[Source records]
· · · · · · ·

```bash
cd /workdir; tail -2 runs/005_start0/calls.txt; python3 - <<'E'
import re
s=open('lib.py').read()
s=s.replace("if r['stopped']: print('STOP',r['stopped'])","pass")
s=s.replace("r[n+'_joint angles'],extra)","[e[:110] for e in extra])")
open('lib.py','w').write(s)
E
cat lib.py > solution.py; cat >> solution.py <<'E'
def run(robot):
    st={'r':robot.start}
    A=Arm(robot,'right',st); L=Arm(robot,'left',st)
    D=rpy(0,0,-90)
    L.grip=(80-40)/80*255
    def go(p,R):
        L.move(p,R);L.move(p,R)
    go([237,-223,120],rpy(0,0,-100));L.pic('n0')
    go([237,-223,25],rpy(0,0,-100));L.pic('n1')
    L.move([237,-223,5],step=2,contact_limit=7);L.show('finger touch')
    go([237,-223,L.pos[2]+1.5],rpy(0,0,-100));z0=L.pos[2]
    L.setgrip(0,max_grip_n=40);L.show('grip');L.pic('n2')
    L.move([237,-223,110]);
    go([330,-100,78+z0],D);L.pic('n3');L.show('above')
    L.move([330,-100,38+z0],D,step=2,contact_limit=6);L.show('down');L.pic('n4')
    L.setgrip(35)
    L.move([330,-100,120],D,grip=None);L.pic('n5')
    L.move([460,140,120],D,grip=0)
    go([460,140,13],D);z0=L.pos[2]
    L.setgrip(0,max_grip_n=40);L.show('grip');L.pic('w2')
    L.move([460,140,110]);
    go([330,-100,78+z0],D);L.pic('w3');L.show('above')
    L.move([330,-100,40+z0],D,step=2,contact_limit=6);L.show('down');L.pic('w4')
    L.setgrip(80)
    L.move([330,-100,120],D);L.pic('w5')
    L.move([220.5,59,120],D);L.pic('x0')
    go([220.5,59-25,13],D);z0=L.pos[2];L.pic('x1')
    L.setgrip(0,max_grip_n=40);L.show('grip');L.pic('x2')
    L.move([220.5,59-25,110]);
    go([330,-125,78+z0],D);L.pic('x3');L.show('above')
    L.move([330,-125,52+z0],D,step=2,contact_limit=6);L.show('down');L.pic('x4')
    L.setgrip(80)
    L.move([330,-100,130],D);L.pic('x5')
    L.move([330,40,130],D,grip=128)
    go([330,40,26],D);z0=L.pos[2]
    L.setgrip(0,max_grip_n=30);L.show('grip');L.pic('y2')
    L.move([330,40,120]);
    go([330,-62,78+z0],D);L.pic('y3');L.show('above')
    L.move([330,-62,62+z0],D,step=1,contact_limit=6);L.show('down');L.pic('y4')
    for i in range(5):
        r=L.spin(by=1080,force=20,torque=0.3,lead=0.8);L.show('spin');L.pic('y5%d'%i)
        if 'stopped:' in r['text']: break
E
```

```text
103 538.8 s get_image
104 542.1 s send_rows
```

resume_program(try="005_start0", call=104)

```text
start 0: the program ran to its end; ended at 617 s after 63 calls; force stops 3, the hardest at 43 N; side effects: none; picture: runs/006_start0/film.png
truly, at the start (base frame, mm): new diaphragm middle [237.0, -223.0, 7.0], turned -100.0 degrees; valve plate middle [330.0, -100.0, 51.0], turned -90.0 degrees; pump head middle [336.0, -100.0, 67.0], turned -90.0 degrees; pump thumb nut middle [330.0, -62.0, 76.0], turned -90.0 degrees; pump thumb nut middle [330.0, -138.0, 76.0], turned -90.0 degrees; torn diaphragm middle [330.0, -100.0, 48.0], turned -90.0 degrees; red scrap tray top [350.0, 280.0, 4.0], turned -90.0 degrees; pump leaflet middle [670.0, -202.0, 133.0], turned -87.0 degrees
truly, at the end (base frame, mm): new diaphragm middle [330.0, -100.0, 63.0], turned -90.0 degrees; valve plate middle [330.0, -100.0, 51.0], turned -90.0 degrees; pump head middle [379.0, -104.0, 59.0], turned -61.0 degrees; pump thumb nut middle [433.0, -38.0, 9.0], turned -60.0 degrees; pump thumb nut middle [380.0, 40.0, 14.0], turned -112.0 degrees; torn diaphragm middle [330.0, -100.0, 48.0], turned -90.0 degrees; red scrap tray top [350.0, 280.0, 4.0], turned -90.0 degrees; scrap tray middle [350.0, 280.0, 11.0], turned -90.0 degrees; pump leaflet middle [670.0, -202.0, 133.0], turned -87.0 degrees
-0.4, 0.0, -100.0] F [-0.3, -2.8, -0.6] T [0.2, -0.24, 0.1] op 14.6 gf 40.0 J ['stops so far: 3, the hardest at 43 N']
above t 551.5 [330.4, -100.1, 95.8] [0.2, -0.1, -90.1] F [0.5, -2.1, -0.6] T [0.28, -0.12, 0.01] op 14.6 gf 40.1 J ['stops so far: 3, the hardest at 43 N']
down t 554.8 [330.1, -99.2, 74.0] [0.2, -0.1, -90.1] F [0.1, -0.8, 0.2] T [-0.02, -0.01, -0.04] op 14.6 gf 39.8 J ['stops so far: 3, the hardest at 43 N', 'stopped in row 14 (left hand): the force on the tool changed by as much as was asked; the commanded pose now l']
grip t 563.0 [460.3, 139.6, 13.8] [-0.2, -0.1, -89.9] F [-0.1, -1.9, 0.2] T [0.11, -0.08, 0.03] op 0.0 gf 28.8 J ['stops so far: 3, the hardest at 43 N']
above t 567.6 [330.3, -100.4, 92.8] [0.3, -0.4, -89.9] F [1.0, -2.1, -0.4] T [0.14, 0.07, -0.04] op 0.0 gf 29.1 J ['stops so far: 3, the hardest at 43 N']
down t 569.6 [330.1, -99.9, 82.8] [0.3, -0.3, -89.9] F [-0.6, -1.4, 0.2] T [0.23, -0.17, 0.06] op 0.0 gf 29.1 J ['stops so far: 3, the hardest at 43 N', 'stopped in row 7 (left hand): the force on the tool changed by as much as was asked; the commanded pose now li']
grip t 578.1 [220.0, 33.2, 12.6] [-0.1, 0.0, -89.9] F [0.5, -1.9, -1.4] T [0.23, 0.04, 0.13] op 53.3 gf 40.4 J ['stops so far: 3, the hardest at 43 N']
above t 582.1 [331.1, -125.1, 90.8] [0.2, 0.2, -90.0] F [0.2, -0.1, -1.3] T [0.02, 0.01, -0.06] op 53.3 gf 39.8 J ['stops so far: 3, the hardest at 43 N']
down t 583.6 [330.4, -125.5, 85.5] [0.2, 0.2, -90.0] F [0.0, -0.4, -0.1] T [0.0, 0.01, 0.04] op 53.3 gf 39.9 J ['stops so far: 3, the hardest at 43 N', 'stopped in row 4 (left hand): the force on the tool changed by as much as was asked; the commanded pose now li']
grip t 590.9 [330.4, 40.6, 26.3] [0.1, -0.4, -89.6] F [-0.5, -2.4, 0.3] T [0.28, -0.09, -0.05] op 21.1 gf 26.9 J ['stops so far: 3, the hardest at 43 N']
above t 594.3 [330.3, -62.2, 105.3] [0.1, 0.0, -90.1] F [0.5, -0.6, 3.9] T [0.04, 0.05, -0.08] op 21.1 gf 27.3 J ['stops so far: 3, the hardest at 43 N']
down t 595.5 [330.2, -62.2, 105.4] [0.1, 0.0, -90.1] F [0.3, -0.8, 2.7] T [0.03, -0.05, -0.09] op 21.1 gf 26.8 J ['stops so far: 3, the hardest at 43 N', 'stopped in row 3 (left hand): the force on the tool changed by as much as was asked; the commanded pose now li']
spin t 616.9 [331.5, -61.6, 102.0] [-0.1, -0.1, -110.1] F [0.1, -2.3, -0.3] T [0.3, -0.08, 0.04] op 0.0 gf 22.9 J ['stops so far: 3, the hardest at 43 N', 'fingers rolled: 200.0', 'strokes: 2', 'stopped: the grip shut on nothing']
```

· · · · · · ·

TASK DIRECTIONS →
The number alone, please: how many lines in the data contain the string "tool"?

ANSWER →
4